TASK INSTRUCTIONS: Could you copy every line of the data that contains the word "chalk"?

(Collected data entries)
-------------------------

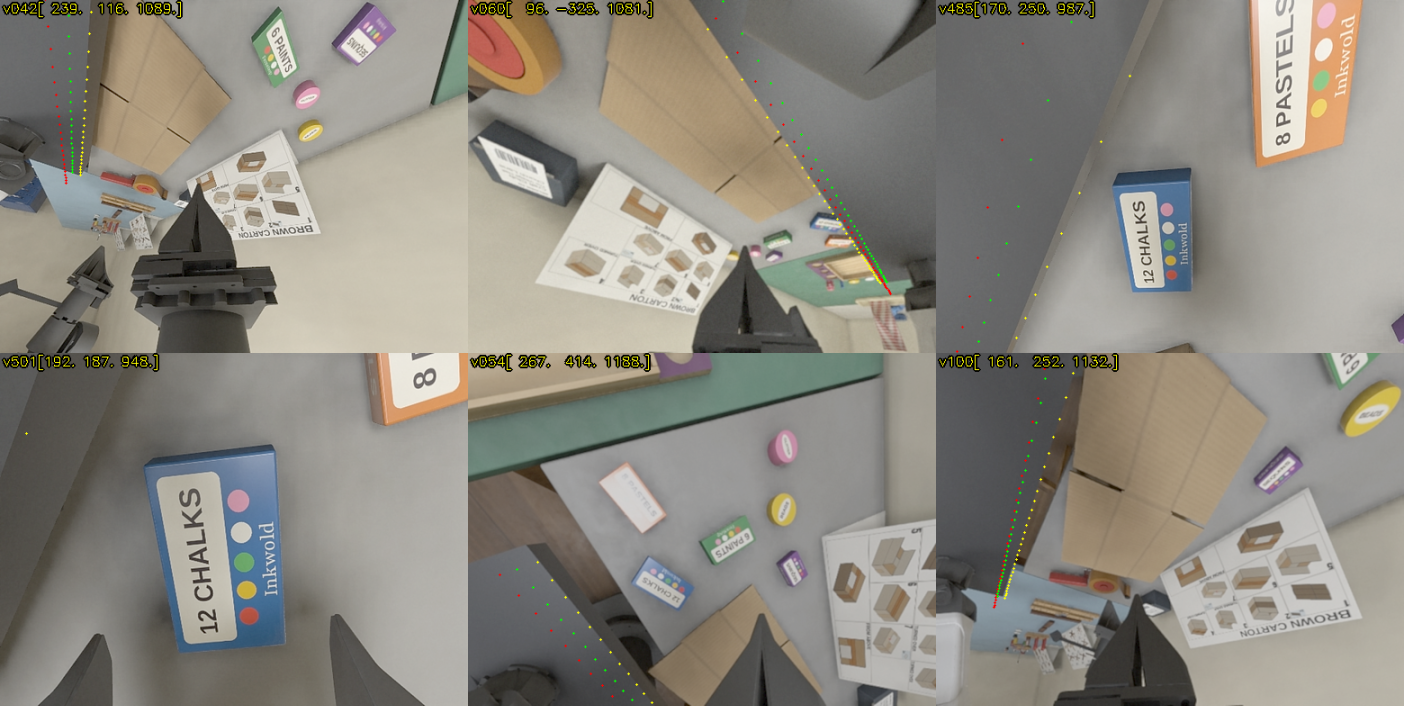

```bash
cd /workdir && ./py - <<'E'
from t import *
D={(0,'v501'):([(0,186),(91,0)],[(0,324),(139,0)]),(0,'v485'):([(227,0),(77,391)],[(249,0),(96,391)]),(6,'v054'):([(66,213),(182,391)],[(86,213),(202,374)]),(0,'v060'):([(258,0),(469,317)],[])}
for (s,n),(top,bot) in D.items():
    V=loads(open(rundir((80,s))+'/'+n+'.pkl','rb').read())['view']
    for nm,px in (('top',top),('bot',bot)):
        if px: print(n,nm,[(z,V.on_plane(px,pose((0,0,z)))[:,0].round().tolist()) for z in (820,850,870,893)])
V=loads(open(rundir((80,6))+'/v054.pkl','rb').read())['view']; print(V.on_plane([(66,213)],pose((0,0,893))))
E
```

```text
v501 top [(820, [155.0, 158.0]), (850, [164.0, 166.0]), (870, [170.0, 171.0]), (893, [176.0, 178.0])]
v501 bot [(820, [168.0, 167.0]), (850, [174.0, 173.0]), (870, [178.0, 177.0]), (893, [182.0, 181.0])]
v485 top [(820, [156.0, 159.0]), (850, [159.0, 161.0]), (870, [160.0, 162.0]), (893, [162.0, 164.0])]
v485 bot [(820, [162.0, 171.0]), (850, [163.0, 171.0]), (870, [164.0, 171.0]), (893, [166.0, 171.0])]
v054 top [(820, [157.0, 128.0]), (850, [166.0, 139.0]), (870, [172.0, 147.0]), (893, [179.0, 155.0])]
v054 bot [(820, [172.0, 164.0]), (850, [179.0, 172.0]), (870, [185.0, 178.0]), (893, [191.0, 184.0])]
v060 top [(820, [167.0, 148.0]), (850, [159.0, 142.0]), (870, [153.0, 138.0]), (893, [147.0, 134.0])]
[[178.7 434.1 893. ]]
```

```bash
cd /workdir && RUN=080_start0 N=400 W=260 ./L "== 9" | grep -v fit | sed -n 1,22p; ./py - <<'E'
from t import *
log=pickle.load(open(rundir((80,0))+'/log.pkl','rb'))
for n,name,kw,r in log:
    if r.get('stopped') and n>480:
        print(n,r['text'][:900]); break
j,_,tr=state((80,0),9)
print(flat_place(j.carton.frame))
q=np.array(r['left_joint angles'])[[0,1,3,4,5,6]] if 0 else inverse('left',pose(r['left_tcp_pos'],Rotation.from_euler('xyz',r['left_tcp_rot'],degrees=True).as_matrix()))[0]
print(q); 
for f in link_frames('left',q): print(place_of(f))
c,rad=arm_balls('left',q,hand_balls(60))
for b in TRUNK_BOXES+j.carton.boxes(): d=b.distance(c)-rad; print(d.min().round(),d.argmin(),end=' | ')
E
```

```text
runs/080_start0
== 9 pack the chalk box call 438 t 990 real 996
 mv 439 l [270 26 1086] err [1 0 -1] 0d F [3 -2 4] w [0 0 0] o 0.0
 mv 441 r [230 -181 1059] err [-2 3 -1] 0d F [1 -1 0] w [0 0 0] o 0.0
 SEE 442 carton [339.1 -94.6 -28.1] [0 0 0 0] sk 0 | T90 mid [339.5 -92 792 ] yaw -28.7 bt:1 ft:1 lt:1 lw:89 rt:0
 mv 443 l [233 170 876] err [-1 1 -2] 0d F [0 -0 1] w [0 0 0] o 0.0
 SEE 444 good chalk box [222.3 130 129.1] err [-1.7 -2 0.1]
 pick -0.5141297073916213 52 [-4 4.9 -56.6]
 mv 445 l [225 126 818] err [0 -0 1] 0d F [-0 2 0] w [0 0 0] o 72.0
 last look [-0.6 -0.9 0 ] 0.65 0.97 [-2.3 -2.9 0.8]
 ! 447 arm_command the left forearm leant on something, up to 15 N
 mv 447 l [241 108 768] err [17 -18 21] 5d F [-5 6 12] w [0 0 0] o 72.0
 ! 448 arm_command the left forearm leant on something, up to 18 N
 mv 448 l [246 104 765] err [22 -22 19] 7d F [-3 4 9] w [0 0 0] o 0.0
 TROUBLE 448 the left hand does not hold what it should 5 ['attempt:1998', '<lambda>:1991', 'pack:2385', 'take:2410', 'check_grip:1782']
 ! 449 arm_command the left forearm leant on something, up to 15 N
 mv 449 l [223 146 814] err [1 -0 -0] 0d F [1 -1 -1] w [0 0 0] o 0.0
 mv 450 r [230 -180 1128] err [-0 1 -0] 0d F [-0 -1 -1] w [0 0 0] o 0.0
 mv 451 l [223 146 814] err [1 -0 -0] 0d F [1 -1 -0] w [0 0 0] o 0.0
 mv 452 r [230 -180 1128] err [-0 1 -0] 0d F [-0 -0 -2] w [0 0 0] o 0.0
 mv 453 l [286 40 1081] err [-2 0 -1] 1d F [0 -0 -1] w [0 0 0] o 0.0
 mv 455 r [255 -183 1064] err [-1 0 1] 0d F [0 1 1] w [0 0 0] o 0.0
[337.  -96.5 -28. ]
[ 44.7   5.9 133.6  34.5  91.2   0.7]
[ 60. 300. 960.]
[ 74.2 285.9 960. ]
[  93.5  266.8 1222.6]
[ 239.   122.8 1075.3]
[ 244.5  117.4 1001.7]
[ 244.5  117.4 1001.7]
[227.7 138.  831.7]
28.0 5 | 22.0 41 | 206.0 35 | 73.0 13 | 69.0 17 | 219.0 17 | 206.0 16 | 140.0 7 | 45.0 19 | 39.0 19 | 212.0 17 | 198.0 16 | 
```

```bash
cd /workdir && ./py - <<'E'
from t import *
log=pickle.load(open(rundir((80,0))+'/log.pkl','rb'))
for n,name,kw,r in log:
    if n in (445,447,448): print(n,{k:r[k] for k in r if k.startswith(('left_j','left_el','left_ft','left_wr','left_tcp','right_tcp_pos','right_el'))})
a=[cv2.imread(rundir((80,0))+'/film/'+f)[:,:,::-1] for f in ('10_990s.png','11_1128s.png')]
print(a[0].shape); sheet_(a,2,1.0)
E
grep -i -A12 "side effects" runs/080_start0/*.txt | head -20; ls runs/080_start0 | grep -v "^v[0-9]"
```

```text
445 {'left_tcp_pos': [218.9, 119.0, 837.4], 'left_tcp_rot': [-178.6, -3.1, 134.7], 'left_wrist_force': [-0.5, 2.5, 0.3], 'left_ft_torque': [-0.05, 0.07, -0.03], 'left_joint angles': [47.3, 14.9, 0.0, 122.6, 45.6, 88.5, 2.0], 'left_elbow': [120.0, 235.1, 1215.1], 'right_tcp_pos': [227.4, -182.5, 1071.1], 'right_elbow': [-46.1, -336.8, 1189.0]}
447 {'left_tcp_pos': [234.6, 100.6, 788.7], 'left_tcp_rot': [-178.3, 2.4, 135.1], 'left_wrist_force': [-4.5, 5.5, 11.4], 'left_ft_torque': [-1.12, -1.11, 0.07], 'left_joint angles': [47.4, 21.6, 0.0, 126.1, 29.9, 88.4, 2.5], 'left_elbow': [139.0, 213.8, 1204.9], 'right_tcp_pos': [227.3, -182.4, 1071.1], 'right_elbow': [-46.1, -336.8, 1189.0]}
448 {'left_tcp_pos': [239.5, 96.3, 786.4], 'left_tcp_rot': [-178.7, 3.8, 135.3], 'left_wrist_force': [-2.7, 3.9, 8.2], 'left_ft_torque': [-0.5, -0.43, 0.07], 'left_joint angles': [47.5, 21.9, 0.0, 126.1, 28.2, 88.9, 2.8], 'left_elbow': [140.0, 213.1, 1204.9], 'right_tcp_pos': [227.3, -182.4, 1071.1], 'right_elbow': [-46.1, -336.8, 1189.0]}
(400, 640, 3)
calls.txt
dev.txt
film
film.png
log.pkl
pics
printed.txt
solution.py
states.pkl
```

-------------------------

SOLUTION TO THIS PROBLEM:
== 9 pack the chalk box call 438 t 990 real 996
 SEE 444 good chalk box [222.3 130 129.1] err [-1.7 -2 0.1]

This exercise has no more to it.